Nicholas looked down at her. This kid was brave.
‘This old woman. She kills children.’
‘I know. It got my sister,
‘It’s a she. And she’s. .’ He shrugged. ‘She’s been around a long time. She’s dangerous, Hannah. You really gotta go home.’
‘I have to go home.’
‘Yep,’ he agreed, relieved to be finally getting through to her.
‘Yes.’
But she kept following him. Then the penny dropped.
‘Are you correcting me?’ he asked.
‘Yes. You don’t speak well,’ Hannah replied, shouldering her backpack. ‘I don’t want to go home. But since I don’t have anything to
‘Good.’
‘-I’ll help you.’
She struggled to keep up with him. Trickles of blood ran down her thin legs from cuts on her knees and shins. He checked his watch. It was nearly three. If he took her back, it would be after four by the time he returned, leaving less than ninety minutes of light — if you could call this murky gloom light. He stopped and took her by the shoulders and knelt to look her straight in the eye.
‘She cuts their throats, Hannah. I don’t know if I can protect you. She’s probably expecting me. I have a shot, but I don’t honestly like my chances. I can’t be responsible for you, too. You should go home, and put your energy into convincing your parents to move somewhere safe and dull. Suggest Canberra.’

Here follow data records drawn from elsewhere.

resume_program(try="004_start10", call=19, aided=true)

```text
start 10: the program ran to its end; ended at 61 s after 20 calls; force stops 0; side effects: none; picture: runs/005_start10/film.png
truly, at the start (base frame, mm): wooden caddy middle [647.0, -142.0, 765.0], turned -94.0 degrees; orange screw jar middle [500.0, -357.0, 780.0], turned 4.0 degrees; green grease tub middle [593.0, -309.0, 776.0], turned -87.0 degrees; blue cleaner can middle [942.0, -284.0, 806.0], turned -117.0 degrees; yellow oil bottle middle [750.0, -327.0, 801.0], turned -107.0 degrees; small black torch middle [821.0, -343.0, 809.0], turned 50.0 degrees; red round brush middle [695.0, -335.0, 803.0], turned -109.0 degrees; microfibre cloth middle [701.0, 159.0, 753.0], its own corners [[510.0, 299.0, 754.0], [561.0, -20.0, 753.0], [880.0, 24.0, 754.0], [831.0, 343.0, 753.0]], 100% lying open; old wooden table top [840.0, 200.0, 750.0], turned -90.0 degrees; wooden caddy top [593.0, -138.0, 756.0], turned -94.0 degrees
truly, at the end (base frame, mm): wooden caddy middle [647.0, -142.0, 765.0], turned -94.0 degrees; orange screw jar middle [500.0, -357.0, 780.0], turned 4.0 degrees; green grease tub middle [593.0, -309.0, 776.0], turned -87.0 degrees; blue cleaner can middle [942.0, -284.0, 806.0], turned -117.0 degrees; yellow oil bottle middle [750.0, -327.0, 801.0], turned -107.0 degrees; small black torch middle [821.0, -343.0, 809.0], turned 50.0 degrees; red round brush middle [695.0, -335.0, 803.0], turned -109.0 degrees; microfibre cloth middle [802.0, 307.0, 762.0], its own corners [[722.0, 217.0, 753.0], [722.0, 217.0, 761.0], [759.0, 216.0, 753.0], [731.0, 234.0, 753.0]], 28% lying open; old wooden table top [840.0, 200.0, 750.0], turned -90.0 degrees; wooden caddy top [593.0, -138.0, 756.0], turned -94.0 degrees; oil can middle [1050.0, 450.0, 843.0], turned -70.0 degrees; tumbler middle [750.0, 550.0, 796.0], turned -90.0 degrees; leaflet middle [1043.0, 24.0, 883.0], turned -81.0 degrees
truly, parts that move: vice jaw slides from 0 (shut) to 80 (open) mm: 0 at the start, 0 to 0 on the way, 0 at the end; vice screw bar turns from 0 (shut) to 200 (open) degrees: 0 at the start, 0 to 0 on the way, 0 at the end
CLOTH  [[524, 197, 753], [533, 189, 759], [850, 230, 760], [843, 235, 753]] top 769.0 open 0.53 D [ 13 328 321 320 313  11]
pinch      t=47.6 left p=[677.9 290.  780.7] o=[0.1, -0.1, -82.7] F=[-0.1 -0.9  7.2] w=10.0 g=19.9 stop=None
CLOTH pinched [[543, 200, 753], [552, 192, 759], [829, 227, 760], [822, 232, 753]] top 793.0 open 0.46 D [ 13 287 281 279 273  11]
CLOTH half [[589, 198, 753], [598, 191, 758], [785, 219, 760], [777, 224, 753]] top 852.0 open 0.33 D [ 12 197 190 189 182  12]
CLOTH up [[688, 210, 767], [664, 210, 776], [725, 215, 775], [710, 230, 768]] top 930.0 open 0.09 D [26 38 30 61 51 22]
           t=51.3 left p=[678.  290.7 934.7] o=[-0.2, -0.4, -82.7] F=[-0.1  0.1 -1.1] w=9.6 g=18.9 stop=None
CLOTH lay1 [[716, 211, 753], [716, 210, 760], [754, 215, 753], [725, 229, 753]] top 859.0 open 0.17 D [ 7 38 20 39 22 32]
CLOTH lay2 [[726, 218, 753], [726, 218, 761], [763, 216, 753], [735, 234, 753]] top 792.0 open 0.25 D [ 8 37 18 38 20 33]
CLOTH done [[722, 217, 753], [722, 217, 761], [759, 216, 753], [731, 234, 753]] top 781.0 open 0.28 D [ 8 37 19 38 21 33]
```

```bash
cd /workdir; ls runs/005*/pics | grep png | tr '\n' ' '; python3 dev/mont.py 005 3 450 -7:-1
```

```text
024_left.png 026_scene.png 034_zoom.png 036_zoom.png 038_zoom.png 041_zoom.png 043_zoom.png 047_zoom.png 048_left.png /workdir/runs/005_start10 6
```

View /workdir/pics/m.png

He rose, turned and started walking again.
A moment later, he heard her footsteps behind him.
A quarter of an hour later, the water pipe loomed above them like a glacial wave of rust red. Nicholas realised the steel flanks were the exact colour of dried and crusted blood. Rainwater flowed out of the twin tunnels below the pipe; the forest floor was still weeping out the heavy rainfall. They had followed the creek up the gully to the pipe, but it had been Hannah who’d pointed at the water.
‘Look.’
Small creatures floundered in the cold, tea-coloured stream. Spiders. Spindly, fat-bodied orb weavers; squat jumpers; spiny, coal-black widows; platforms; broad huntsmen; chunky imperials — all scrambled to escape the cold, mumbling waters, clutching at twigs or knotted in groups to crawl over each other. Some floated with their crablike bellies in the air, curled like dead fists, drowned.
‘This could be bad,’ said Nicholas.
It was.
The tunnels under the water pipe were so thick with web that there were no circles of light at their far ends. The mass of silk was so dense that it overflowed the pipe and the water carried it like an obscene caul some three metres downstream. Thousands of spiders made the silk shimmer darkly.
Hannah turned away and vomited up her lunch.
Nicholas watched, not sure whether to help her or leave her. He shifted awkwardly. ‘You all right?’
She nodded and wiped her mouth.
‘I think she knows we’re coming,’ he said.
Hannah dragged her eyes to the tunnels. ‘You went through there?’ she whispered.
‘It wasn’t as. . bad as this.’
She looked at him, as if appraising him afresh.